Close-knit Japantown artists reconnect


Amid the activity that filled the San Francisco Japantown streets during this year’s Northern California Cherry Blossom Festival, a close group of artists reunited to reminisce and showcase the artwork they created as members of the Japantown Art and Media (JAM) Workshop, which closed in 2000.

About 15 people, artists and event attendees, joined the “Days of Fire and Glory” program held at the National Japanese American Historical Society Peace Gallery on April 13 to relive memories that shaped the careers of these artists, and to discuss a possible revival of the organization in the hopes of revitalizing the Asian American art community in Japantown.

“I think JAM had a definite place in the way that the art community exists in the U.S. in that they represented a particular community which had very little political power,” said Bob Hanamura, a JAM curator.

According to Dennis Taniguchi, who worked with JAM as its executive director, the JAM Workshop began as an art project of the Japantown Art Movement Coalition, which was created with the help of a grant from the National Endowment for the Arts. After cleaning up an “abandoned space” on the second floor of 1852 Sutter St. in Japantown with other JAM members, JAM opened on Oct. 1, 1977.

From 1977 to about 2000, JAM hosted a number of art-related classes for the community, including silkscreen print classes, the JAM Writers Workshop, a portrait drawing workshop led by Mitsu Yashima, life drawing classes, a Nihonmachi Garden Project and others, according to former JAM member Peter Yamamoto. JAM also worked with other community organizations to discuss issues in the Japanese American community and held internship programs for younger Asian American artists.

Yamamoto said JAM had about 10 core members and grew to include about 30 local artists. It also worked closely with other members of other Asian American art organizations, including Kearny Street Workshop, some of which have participated in JAM activities as well.

One of the more distinguishable aspects of JAM’s work was the poster, logo and brochure designs the group created for various community nonprofit organizations.

Former JAM member Sheridan Tatsuno, a writer, said these posters are symbolic to him because of how distinguished the style is to Japanese American history.

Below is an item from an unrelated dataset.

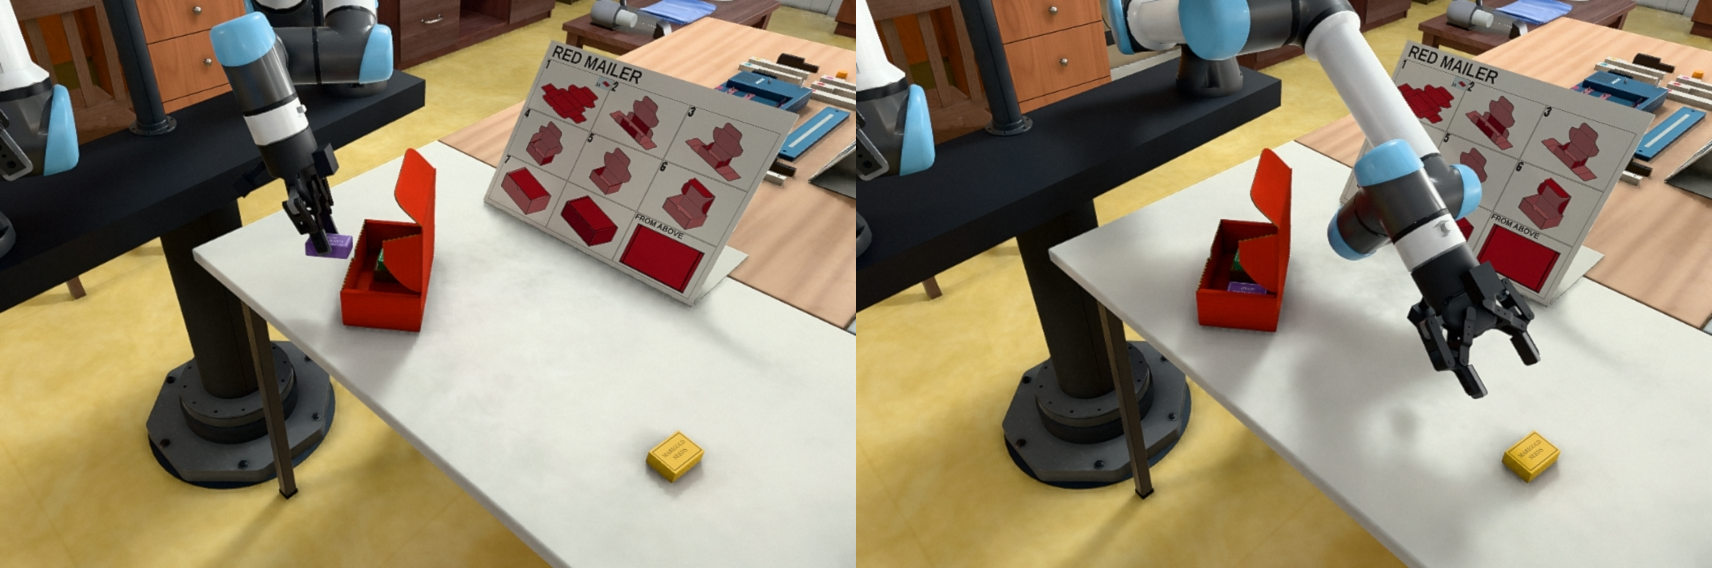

“Imagine a culture that didn’t have its own art, really ever,” he said. “I mean we’ve been here for (more than) 80 years and this is the first time you see your own (Japanese American) art after 80 years in America?”

During the event, many former members expressed how important JAM was to their careers as artists. Leland Wong, an artist in residence at the Chinese Historical Society of America, said JAM was the “incubator” for his art career.

“I feel my years at JAM were the more serious years where I think I developed myself and my style and everything,” he said.

Tatsuno said that JAM was also important in cultivating the Asian American storytelling voice, citing the awe-inspiring story of Steven Okazaki’s documentary filmmaking journey from filmmaking graduate student to Academy Award winner.

“Story-telling is really, really important and Steve is a good example — when you tell your own stories, they have resonance, not somebody else’s version,” he said. “That’s why I think JAM was really important because prior to that, I was always with white or black writers — there weren’t any Asian writers.”

Leon Sun, a visual artist who joined JAM because he was looking for a community of Asian American artists, called the group the “art center” for the community.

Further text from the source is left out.